Table of Contents
Pododermatitis, Foot Pad Dermatitis, Paw Burns, Foot Pad Ulcers
Bumblefoot, also known as pododermatitis, is a common inflammatory condition affecting the bottom of the chicken’s foot.
The most frequent presentation is the presence of a hard, puss-filled abscess covered by a brown to black colored scab.
There will also be varying degrees of swelling, heat, and reddening of the skin in the area of the scab. As the severity of the infection increases, so does the pain, and chickens are often reluctant to walk and/or appear lame.
Risk factors of bumblefoot:
- Previous foot or leg injury Hard, muddy, flooded, uneven, or rough floor surfaces
- Damp or unsanitary bedding litter
- Vitamin A deficiency
- Excessively dry skin
- Lack of activity
- Excessive activity due to fighting among flock members or guarding behavior
- Leg or conformation abnormality Improperly designed perches (plastic, sharp-corners, or not wide enough)
- Excessive accumulation of feces
- Large body size: The heavier the bird, the more pressure they will exert on the bottom of their feet. Thus, heavier breeds are more at risk of bumblefoot.
- Skin wounds: Any type of foot injury, even minor abrasions, provide a route for bacteria to enter, resulting in bumblefoot.
- Overgrown toenails: Most chickens will probably require their toenails to be periodically trimmed, to prevent them from becoming too long. Otherwise, it can interfere with their ability to move and perch normally.
- Poor or imbalanced diet: If chickens aren’t receiving a balanced diet, complete with enough vitamin A and biotin, it can impact their skin integrity, resulting in dry, flaky skin. This decreases the strength of their skin, which acts as a barrier to protect their feet from invasion by bacteria.
- Leg or foot deformities: Chickens with leg or foot deformities often result in unequal or abnormal pressure placed on the foot.
- Bullied birds: Chickens who are on the bottom of the pecking order are more likely to be frequently chased, thus increasing their activity level and pressure exerted on feet if they are frequently jumping and landing to get away from other birds.
- Grade 1: Loss of definition of the epidermis (seen as a shiny, reddened surface or small lesion), with no apparent underlying infection.
- Grade 2: Infection of underlying tissues in direct contact with the surface lesion with no gross swelling.
- Grade 3: Abscess state; infection with serous or caseous fluid draining from a fibrotic lesion.
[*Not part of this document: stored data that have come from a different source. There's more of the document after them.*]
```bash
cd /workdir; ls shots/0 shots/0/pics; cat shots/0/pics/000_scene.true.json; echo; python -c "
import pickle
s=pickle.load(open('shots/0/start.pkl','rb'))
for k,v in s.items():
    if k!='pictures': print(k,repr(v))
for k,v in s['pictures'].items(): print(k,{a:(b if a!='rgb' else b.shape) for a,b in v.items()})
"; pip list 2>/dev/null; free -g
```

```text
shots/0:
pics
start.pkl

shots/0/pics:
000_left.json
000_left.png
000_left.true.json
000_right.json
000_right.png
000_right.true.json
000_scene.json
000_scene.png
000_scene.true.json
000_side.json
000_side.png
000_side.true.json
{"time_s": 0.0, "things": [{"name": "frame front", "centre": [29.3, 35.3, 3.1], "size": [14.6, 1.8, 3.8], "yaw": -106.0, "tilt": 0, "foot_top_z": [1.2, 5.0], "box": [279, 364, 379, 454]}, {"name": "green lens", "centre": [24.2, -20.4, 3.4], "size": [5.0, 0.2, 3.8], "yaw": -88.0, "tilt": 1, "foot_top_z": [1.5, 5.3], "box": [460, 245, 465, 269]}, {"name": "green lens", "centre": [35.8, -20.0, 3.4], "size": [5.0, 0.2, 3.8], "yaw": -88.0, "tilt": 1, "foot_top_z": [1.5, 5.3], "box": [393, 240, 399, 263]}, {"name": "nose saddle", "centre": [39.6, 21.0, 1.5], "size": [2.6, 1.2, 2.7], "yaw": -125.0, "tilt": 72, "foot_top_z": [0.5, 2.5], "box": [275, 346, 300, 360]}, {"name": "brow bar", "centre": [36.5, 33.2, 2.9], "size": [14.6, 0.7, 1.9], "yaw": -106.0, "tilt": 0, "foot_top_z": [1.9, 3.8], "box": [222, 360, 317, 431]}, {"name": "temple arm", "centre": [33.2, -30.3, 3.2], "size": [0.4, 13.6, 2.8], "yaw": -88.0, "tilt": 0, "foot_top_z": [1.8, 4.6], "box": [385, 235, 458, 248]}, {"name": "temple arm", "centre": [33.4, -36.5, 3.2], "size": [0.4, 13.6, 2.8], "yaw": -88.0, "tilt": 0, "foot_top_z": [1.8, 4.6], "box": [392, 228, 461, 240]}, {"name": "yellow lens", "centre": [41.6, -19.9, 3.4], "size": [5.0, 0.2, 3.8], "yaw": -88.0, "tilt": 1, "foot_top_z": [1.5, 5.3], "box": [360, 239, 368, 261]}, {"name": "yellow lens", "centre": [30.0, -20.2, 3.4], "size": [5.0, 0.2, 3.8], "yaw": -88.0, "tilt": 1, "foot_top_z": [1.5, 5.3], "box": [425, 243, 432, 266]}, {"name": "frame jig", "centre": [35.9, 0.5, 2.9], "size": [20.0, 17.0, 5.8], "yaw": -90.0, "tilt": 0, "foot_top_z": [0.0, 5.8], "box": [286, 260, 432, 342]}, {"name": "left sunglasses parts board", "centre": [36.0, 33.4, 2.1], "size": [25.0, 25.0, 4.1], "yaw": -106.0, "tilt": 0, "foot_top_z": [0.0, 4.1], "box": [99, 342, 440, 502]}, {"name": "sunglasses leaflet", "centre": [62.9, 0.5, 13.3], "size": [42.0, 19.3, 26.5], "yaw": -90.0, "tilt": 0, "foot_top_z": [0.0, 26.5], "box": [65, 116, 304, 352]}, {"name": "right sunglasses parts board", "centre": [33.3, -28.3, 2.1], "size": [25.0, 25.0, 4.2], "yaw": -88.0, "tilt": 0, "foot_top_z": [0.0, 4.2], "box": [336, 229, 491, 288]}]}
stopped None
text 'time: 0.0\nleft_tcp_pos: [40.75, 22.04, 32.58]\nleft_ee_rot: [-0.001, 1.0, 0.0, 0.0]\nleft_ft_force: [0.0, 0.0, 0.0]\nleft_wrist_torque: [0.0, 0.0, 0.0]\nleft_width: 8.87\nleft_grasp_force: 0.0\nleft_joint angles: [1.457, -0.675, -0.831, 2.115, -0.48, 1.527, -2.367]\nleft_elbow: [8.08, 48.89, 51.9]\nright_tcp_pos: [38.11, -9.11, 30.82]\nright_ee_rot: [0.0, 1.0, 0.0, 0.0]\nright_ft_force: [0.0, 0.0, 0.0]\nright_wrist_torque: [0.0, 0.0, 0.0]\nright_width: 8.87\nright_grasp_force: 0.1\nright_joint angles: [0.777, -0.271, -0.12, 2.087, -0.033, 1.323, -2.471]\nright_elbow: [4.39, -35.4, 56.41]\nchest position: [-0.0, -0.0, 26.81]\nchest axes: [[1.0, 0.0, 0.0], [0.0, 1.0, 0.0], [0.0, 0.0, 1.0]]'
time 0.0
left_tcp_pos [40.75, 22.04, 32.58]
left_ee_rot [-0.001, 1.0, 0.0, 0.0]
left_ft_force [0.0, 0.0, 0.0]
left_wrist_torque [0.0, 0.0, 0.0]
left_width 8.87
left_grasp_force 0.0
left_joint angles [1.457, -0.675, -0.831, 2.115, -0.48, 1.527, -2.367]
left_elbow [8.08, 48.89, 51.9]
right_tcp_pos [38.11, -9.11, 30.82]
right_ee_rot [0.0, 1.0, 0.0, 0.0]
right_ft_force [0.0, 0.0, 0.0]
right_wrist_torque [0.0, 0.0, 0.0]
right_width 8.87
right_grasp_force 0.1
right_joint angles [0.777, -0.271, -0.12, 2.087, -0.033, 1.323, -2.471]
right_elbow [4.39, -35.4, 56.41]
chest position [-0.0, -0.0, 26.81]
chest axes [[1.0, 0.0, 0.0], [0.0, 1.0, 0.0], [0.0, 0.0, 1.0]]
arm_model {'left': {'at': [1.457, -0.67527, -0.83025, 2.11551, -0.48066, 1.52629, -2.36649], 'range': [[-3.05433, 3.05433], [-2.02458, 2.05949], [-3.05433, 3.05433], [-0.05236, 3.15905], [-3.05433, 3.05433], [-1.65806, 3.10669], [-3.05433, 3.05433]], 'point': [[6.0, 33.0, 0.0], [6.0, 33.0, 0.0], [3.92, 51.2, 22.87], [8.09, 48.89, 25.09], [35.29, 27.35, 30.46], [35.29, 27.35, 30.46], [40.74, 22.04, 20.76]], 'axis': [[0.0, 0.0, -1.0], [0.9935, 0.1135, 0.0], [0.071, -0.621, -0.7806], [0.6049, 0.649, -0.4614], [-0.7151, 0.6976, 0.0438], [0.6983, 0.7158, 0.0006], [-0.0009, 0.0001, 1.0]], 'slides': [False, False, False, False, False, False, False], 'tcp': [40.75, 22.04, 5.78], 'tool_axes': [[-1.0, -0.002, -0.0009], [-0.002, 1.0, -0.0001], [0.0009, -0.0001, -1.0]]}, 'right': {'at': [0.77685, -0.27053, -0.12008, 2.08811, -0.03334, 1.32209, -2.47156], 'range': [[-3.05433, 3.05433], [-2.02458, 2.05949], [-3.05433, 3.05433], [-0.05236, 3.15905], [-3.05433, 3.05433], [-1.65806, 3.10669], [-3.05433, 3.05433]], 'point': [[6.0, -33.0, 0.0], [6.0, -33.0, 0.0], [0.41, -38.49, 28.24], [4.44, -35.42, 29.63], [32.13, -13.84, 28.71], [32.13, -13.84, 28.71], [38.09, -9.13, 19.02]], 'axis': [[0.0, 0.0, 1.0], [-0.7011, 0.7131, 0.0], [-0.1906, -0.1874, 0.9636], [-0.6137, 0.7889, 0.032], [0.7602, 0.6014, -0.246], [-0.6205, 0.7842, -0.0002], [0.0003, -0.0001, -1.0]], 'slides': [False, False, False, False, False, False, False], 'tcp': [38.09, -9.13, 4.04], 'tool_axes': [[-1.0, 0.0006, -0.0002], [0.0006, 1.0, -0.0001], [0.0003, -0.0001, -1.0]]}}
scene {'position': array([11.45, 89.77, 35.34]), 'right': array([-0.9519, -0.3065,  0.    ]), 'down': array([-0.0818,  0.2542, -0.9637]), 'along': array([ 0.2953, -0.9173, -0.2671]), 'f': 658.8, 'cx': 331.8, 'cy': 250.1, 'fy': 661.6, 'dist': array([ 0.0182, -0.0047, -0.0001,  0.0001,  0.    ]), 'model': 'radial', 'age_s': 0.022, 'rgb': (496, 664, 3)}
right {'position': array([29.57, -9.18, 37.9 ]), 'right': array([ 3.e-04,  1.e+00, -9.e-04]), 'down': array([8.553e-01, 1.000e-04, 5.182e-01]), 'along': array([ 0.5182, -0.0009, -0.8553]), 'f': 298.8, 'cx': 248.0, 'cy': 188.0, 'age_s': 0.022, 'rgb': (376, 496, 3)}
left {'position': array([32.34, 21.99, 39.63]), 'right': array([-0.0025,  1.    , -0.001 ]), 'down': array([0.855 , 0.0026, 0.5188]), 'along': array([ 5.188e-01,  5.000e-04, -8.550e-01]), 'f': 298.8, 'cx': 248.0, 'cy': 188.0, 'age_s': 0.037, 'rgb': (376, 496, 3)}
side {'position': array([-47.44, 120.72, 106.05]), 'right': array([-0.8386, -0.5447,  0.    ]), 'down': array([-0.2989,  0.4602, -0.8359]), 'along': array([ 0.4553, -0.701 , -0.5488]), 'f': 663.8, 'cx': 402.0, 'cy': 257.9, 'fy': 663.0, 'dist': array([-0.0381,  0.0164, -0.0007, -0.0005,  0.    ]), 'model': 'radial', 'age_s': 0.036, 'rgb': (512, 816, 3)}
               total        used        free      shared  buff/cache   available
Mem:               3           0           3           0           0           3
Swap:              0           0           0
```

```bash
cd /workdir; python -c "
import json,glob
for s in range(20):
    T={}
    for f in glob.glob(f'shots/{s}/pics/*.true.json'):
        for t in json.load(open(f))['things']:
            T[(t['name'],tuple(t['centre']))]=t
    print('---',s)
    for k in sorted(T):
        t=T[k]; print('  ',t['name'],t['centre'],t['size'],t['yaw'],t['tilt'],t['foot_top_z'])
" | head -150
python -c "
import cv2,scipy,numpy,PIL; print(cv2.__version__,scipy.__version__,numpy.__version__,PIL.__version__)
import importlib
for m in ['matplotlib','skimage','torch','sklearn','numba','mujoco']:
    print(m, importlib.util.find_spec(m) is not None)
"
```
- Grade 4: Infection with swelling of underlying tissues involving deep vital structures. Usually, a chronic wound at this stage, which may or may not be concurrently causing tenosynovitis, arthritis, and/or osteomyelitis.
- Grade 5: Crippling deformity and loss of function.
Treatment of bumblefoot depends on the stage of the infection. Once an infection is established, the disease progresses quickly.
Early stages are much easier to treat, and may only require simple changes to the environment and/or management practices.
If the infection is present (which is usually the case when there is any ulceration, swelling, and/or inflammation present), then surgical debridement, post-surgical care, and antibiotics are usually necessary.
Post-surgical care consists of bandages and wound management, supportive care, and maintaining a very clean environment for healing. Often, irrigation of the wound is necessary with sterile saline or 0.5% chlorhexidine, and protective ball bandaging or application of a custom-made polypropylene foam shoe.
- Environmental Modifications: Modification of environment or management practices.
- Foot soaks: Soaking the foot in warm water with or without Epsom salts or chlorhexidine solution helps to soften the hardened, proliferative, scabbed tissue as well as using keratin-softening agents.
- Bandaging: Bandaging the foot with colloidal dressings or medical honey or similar product until it is completely healed also helps keep the area clean and moist to encourage healing.
A variety of bandages are available such as a “ball” in which the foot is bandaged into a ball, a “snowshoe” in which the bandage is flat bottomed to disperse the weight over a larger surface area, or a bandage that puts no weight on the bottom of the foot by strapping a U-shaped bar to the leg or making a donut with a pool noodle or other material.
Changing the bandage frequently to keep it clean and dry is necessary.
- Debridement surgery, only performed by your veterinarian.
- Antibiotics: The most commonly used antibiotics include cephalosporins, fluoroquinolones, lincomycin, and clindamycin. If osteomyelitis is present, then enrofloxacin and chloramphenicol are often good choices.